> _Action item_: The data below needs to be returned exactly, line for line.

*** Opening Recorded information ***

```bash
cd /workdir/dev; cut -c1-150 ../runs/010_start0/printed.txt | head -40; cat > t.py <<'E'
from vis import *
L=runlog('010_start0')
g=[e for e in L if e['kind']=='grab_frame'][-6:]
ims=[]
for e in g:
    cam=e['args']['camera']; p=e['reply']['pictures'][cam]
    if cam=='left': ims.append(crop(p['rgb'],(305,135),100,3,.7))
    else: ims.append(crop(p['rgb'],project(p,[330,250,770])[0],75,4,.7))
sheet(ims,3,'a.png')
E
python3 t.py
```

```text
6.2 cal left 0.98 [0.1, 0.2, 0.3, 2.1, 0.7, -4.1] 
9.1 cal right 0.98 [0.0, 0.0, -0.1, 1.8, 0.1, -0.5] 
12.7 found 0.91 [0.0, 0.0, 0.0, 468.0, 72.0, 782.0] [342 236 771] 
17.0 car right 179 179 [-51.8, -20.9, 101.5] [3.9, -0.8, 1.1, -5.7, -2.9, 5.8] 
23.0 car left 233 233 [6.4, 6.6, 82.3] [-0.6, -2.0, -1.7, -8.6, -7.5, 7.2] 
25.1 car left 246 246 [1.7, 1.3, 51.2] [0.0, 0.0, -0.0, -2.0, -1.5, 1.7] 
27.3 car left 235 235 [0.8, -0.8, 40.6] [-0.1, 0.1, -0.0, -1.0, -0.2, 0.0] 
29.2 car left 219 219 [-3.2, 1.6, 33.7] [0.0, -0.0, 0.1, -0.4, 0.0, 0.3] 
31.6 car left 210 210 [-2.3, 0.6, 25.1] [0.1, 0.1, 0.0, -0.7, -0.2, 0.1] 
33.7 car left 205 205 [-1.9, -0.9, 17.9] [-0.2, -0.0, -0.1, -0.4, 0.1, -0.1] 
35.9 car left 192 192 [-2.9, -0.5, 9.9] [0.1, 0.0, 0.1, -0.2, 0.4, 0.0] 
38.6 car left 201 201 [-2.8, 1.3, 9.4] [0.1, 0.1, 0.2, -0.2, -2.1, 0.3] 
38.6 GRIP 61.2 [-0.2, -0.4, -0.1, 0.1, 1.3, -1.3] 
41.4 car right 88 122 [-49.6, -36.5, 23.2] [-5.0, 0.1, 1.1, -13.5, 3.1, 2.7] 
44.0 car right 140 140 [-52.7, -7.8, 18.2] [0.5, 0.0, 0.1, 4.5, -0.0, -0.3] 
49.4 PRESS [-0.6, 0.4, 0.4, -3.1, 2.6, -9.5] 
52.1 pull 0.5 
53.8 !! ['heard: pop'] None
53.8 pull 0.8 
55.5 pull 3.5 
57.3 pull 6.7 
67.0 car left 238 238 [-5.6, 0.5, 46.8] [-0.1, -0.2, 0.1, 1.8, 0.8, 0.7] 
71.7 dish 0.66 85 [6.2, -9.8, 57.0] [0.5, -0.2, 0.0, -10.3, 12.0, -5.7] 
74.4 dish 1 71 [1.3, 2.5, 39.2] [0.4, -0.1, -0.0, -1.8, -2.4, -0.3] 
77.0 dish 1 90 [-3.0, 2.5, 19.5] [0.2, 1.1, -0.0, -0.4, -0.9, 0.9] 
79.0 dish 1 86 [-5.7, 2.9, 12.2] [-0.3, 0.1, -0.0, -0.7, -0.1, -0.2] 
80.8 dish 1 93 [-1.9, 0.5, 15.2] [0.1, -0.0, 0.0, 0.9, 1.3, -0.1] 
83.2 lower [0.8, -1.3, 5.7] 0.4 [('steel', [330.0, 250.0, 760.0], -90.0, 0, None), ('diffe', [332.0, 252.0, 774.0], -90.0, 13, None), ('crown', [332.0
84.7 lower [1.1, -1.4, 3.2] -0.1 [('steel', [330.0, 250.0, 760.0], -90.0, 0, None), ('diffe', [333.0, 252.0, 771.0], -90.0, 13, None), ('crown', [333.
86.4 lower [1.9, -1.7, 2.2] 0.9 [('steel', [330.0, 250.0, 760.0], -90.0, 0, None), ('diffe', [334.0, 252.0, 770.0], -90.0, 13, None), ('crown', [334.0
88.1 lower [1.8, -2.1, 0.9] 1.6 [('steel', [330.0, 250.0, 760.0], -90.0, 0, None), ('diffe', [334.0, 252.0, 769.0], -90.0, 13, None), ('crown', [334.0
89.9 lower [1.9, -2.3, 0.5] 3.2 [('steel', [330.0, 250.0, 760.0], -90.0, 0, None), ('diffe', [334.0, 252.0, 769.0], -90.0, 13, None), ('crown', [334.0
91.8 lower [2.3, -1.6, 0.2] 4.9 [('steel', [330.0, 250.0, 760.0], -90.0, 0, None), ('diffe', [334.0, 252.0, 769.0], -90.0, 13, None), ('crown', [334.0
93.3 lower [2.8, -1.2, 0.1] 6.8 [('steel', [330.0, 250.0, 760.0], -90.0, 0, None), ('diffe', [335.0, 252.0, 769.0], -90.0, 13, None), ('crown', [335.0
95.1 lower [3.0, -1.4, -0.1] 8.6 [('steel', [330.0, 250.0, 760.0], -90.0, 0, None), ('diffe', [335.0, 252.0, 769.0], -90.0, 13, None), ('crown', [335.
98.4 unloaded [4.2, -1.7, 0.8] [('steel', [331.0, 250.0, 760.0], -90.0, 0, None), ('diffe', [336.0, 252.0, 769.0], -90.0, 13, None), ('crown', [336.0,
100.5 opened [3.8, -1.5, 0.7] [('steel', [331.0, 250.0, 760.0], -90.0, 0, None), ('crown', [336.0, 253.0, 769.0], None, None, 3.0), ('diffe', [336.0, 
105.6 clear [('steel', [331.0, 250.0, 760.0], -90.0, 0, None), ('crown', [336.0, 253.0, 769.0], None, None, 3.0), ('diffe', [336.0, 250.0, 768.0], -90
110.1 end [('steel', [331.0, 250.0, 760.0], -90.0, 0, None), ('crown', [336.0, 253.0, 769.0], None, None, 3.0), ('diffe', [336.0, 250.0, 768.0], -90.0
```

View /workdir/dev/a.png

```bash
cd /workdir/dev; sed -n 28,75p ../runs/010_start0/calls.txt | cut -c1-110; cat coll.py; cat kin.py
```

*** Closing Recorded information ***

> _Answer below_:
```bash
cd /workdir/dev; cut -c1-150 ../runs/010_start0/printed.txt | head -40; cat > t.py <<'E'
from vis import *
L=runlog('010_start0')
g=[e for e in L if e['kind']=='grab_frame'][-6:]
ims=[]
for e in g:
    cam=e['args']['camera']; p=e['reply']['pictures'][cam]
    if cam=='left': ims.append(crop(p['rgb'],(305,135),100,3,.7))
    else: ims.append(crop(p['rgb'],project(p,[330,250,770])[0],75,4,.7))
sheet(ims,3,'a.png')
E
python3 t.py
```

```text
6.2 cal left 0.98 [0.1, 0.2, 0.3, 2.1, 0.7, -4.1] 
9.1 cal right 0.98 [0.0, 0.0, -0.1, 1.8, 0.1, -0.5] 
12.7 found 0.91 [0.0, 0.0, 0.0, 468.0, 72.0, 782.0] [342 236 771] 
17.0 car right 179 179 [-51.8, -20.9, 101.5] [3.9, -0.8, 1.1, -5.7, -2.9, 5.8] 
23.0 car left 233 233 [6.4, 6.6, 82.3] [-0.6, -2.0, -1.7, -8.6, -7.5, 7.2] 
25.1 car left 246 246 [1.7, 1.3, 51.2] [0.0, 0.0, -0.0, -2.0, -1.5, 1.7] 
27.3 car left 235 235 [0.8, -0.8, 40.6] [-0.1, 0.1, -0.0, -1.0, -0.2, 0.0] 
29.2 car left 219 219 [-3.2, 1.6, 33.7] [0.0, -0.0, 0.1, -0.4, 0.0, 0.3] 
31.6 car left 210 210 [-2.3, 0.6, 25.1] [0.1, 0.1, 0.0, -0.7, -0.2, 0.1] 
33.7 car left 205 205 [-1.9, -0.9, 17.9] [-0.2, -0.0, -0.1, -0.4, 0.1, -0.1] 
35.9 car left 192 192 [-2.9, -0.5, 9.9] [0.1, 0.0, 0.1, -0.2, 0.4, 0.0] 
38.6 car left 201 201 [-2.8, 1.3, 9.4] [0.1, 0.1, 0.2, -0.2, -2.1, 0.3] 
38.6 GRIP 61.2 [-0.2, -0.4, -0.1, 0.1, 1.3, -1.3] 
41.4 car right 88 122 [-49.6, -36.5, 23.2] [-5.0, 0.1, 1.1, -13.5, 3.1, 2.7] 
44.0 car right 140 140 [-52.7, -7.8, 18.2] [0.5, 0.0, 0.1, 4.5, -0.0, -0.3] 
49.4 PRESS [-0.6, 0.4, 0.4, -3.1, 2.6, -9.5] 
52.1 pull 0.5 
53.8 !! ['heard: pop'] None
53.8 pull 0.8 
55.5 pull 3.5 
57.3 pull 6.7 
67.0 car left 238 238 [-5.6, 0.5, 46.8] [-0.1, -0.2, 0.1, 1.8, 0.8, 0.7] 
71.7 dish 0.66 85 [6.2, -9.8, 57.0] [0.5, -0.2, 0.0, -10.3, 12.0, -5.7] 
74.4 dish 1 71 [1.3, 2.5, 39.2] [0.4, -0.1, -0.0, -1.8, -2.4, -0.3] 
77.0 dish 1 90 [-3.0, 2.5, 19.5] [0.2, 1.1, -0.0, -0.4, -0.9, 0.9] 
79.0 dish 1 86 [-5.7, 2.9, 12.2] [-0.3, 0.1, -0.0, -0.7, -0.1, -0.2] 
80.8 dish 1 93 [-1.9, 0.5, 15.2] [0.1, -0.0, 0.0, 0.9, 1.3, -0.1] 
83.2 lower [0.8, -1.3, 5.7] 0.4 [('steel', [330.0, 250.0, 760.0], -90.0, 0, None), ('diffe', [332.0, 252.0, 774.0], -90.0, 13, None), ('crown', [332.0
84.7 lower [1.1, -1.4, 3.2] -0.1 [('steel', [330.0, 250.0, 760.0], -90.0, 0, None), ('diffe', [333.0, 252.0, 771.0], -90.0, 13, None), ('crown', [333.
86.4 lower [1.9, -1.7, 2.2] 0.9 [('steel', [330.0, 250.0, 760.0], -90.0, 0, None), ('diffe', [334.0, 252.0, 770.0], -90.0, 13, None), ('crown', [334.0
88.1 lower [1.8, -2.1, 0.9] 1.6 [('steel', [330.0, 250.0, 760.0], -90.0, 0, None), ('diffe', [334.0, 252.0, 769.0], -90.0, 13, None), ('crown', [334.0
89.9 lower [1.9, -2.3, 0.5] 3.2 [('steel', [330.0, 250.0, 760.0], -90.0, 0, None), ('diffe', [334.0, 252.0, 769.0], -90.0, 13, None), ('crown', [334.0
91.8 lower [2.3, -1.6, 0.2] 4.9 [('steel', [330.0, 250.0, 760.0], -90.0, 0, None), ('diffe', [334.0, 252.0, 769.0], -90.0, 13, None), ('crown', [334.0
93.3 lower [2.8, -1.2, 0.1] 6.8 [('steel', [330.0, 250.0, 760.0], -90.0, 0, None), ('diffe', [335.0, 252.0, 769.0], -90.0, 13, None), ('crown', [335.0
95.1 lower [3.0, -1.4, -0.1] 8.6 [('steel', [330.0, 250.0, 760.0], -90.0, 0, None), ('diffe', [335.0, 252.0, 769.0], -90.0, 13, None), ('crown', [335.
98.4 unloaded [4.2, -1.7, 0.8] [('steel', [331.0, 250.0, 760.0], -90.0, 0, None), ('diffe', [336.0, 252.0, 769.0], -90.0, 13, None), ('crown', [336.0,
100.5 opened [3.8, -1.5, 0.7] [('steel', [331.0, 250.0, 760.0], -90.0, 0, None), ('crown', [336.0, 253.0, 769.0], None, None, 3.0), ('diffe', [336.0, 
105.6 clear [('steel', [331.0, 250.0, 760.0], -90.0, 0, None), ('crown', [336.0, 253.0, 769.0], None, None, 3.0), ('diffe', [336.0, 250.0, 768.0], -90
110.1 end [('steel', [331.0, 250.0, 760.0], -90.0, 0, None), ('crown', [336.0, 253.0, 769.0], None, None, 3.0), ('diffe', [336.0, 250.0, 768.0], -90.0
```

View /workdir/dev/a.png

```bash
cd /workdir/dev; sed -n 28,75p ../runs/010_start0/calls.txt | cut -c1-110; cat coll.py; cat kin.py
```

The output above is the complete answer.